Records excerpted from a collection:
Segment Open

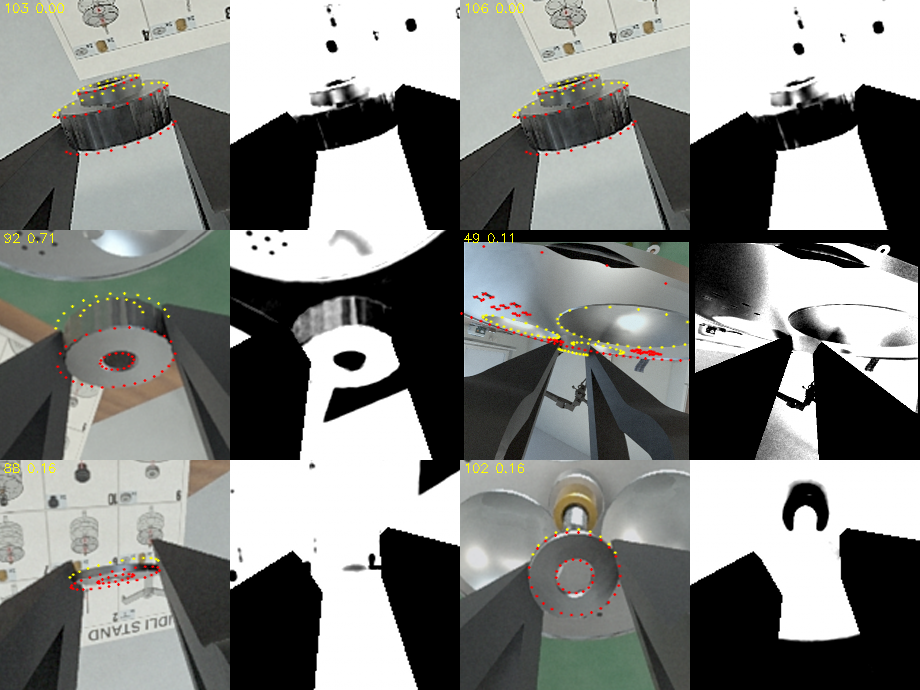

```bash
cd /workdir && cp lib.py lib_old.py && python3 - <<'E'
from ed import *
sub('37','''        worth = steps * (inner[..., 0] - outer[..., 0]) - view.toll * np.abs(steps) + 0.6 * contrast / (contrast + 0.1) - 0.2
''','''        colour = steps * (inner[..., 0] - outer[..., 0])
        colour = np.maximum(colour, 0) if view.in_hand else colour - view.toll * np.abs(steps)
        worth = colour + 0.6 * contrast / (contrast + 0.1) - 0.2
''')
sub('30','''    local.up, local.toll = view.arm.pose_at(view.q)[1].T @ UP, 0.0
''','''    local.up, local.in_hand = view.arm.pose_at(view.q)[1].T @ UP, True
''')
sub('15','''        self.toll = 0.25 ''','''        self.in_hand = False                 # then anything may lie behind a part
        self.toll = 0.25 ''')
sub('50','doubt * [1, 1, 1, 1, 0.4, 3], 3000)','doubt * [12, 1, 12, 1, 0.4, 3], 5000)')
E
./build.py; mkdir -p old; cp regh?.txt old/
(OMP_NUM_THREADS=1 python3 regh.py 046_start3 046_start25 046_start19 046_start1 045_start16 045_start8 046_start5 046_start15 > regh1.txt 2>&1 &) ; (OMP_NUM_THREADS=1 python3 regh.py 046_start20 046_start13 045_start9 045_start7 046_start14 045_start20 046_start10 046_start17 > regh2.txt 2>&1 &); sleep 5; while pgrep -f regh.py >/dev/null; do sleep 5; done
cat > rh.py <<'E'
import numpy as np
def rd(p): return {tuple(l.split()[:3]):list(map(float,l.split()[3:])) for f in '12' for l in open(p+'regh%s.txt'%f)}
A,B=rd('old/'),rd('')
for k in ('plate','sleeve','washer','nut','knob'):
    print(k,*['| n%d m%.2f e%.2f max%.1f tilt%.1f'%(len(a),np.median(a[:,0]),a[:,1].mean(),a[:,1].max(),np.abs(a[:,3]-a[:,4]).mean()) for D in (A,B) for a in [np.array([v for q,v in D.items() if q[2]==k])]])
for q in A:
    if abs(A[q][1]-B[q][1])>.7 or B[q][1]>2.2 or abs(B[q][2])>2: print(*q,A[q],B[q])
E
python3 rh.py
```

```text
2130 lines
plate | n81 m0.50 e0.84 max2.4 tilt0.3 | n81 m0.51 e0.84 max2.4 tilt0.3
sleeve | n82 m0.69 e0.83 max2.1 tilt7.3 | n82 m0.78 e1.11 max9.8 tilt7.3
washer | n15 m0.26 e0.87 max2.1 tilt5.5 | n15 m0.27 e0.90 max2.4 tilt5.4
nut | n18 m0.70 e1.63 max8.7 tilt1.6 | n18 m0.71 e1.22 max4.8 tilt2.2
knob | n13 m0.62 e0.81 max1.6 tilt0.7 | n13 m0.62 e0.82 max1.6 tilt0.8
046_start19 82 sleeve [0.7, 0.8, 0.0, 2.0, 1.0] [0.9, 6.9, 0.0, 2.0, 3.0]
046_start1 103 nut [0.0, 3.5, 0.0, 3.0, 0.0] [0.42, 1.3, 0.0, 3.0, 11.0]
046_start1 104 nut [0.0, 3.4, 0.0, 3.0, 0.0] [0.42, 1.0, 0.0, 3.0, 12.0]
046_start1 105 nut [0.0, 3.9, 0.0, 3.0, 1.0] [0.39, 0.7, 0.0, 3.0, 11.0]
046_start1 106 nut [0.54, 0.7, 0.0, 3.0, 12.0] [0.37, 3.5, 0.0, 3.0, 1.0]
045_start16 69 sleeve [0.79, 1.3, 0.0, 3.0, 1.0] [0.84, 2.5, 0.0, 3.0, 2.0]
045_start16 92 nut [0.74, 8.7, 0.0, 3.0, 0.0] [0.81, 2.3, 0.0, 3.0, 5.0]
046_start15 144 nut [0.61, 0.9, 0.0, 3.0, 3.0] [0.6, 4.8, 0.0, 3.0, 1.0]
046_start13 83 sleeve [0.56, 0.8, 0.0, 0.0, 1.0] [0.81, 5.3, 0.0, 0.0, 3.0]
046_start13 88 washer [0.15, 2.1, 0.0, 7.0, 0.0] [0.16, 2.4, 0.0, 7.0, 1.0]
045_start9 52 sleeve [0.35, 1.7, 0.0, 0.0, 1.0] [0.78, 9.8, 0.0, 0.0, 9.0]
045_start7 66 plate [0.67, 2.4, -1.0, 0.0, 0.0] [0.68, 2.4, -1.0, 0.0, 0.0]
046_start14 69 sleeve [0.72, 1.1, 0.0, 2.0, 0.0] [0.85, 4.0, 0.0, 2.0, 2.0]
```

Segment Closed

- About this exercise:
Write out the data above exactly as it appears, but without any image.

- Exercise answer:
```bash
cd /workdir && cp lib.py lib_old.py && python3 - <<'E'
from ed import *
sub('37','''        worth = steps * (inner[..., 0] - outer[..., 0]) - view.toll * np.abs(steps) + 0.6 * contrast / (contrast + 0.1) - 0.2
''','''        colour = steps * (inner[..., 0] - outer[..., 0])
        colour = np.maximum(colour, 0) if view.in_hand else colour - view.toll * np.abs(steps)
        worth = colour + 0.6 * contrast / (contrast + 0.1) - 0.2
''')
sub('30','''    local.up, local.toll = view.arm.pose_at(view.q)[1].T @ UP, 0.0
''','''    local.up, local.in_hand = view.arm.pose_at(view.q)[1].T @ UP, True
''')
sub('15','''        self.toll = 0.25 ''','''        self.in_hand = False                 # then anything may lie behind a part
        self.toll = 0.25 ''')
sub('50','doubt * [1, 1, 1, 1, 0.4, 3], 3000)','doubt * [12, 1, 12, 1, 0.4, 3], 5000)')
E
./build.py; mkdir -p old; cp regh?.txt old/
(OMP_NUM_THREADS=1 python3 regh.py 046_start3 046_start25 046_start19 046_start1 045_start16 045_start8 046_start5 046_start15 > regh1.txt 2>&1 &) ; (OMP_NUM_THREADS=1 python3 regh.py 046_start20 046_start13 045_start9 045_start7 046_start14 045_start20 046_start10 046_start17 > regh2.txt 2>&1 &); sleep 5; while pgrep -f regh.py >/dev/null; do sleep 5; done
cat > rh.py <<'E'
import numpy as np
def rd(p): return {tuple(l.split()[:3]):list(map(float,l.split()[3:])) for f in '12' for l in open(p+'regh%s.txt'%f)}
A,B=rd('old/'),rd('')
for k in ('plate','sleeve','washer','nut','knob'):
    print(k,*['| n%d m%.2f e%.2f max%.1f tilt%.1f'%(len(a),np.median(a[:,0]),a[:,1].mean(),a[:,1].max(),np.abs(a[:,3]-a[:,4]).mean()) for D in (A,B) for a in [np.array([v for q,v in D.items() if q[2]==k])]])
for q in A:
    if abs(A[q][1]-B[q][1])>.7 or B[q][1]>2.2 or abs(B[q][2])>2: print(*q,A[q],B[q])
E
python3 rh.py
```

```text
2130 lines
plate | n81 m0.50 e0.84 max2.4 tilt0.3 | n81 m0.51 e0.84 max2.4 tilt0.3
sleeve | n82 m0.69 e0.83 max2.1 tilt7.3 | n82 m0.78 e1.11 max9.8 tilt7.3
washer | n15 m0.26 e0.87 max2.1 tilt5.5 | n15 m0.27 e0.90 max2.4 tilt5.4
nut | n18 m0.70 e1.63 max8.7 tilt1.6 | n18 m0.71 e1.22 max4.8 tilt2.2
knob | n13 m0.62 e0.81 max1.6 tilt0.7 | n13 m0.62 e0.82 max1.6 tilt0.8
046_start19 82 sleeve [0.7, 0.8, 0.0, 2.0, 1.0] [0.9, 6.9, 0.0, 2.0, 3.0]
046_start1 103 nut [0.0, 3.5, 0.0, 3.0, 0.0] [0.42, 1.3, 0.0, 3.0, 11.0]
046_start1 104 nut [0.0, 3.4, 0.0, 3.0, 0.0] [0.42, 1.0, 0.0, 3.0, 12.0]
046_start1 105 nut [0.0, 3.9, 0.0, 3.0, 1.0] [0.39, 0.7, 0.0, 3.0, 11.0]
046_start1 106 nut [0.54, 0.7, 0.0, 3.0, 12.0] [0.37, 3.5, 0.0, 3.0, 1.0]
045_start16 69 sleeve [0.79, 1.3, 0.0, 3.0, 1.0] [0.84, 2.5, 0.0, 3.0, 2.0]
045_start16 92 nut [0.74, 8.7, 0.0, 3.0, 0.0] [0.81, 2.3, 0.0, 3.0, 5.0]
046_start15 144 nut [0.61, 0.9, 0.0, 3.0, 3.0] [0.6, 4.8, 0.0, 3.0, 1.0]
046_start13 83 sleeve [0.56, 0.8, 0.0, 0.0, 1.0] [0.81, 5.3, 0.0, 0.0, 3.0]
046_start13 88 washer [0.15, 2.1, 0.0, 7.0, 0.0] [0.16, 2.4, 0.0, 7.0, 1.0]
045_start9 52 sleeve [0.35, 1.7, 0.0, 0.0, 1.0] [0.78, 9.8, 0.0, 0.0, 9.0]
045_start7 66 plate [0.67, 2.4, -1.0, 0.0, 0.0] [0.68, 2.4, -1.0, 0.0, 0.0]
046_start14 69 sleeve [0.72, 1.1, 0.0, 2.0, 0.0] [0.85, 4.0, 0.0, 2.0, 2.0]
```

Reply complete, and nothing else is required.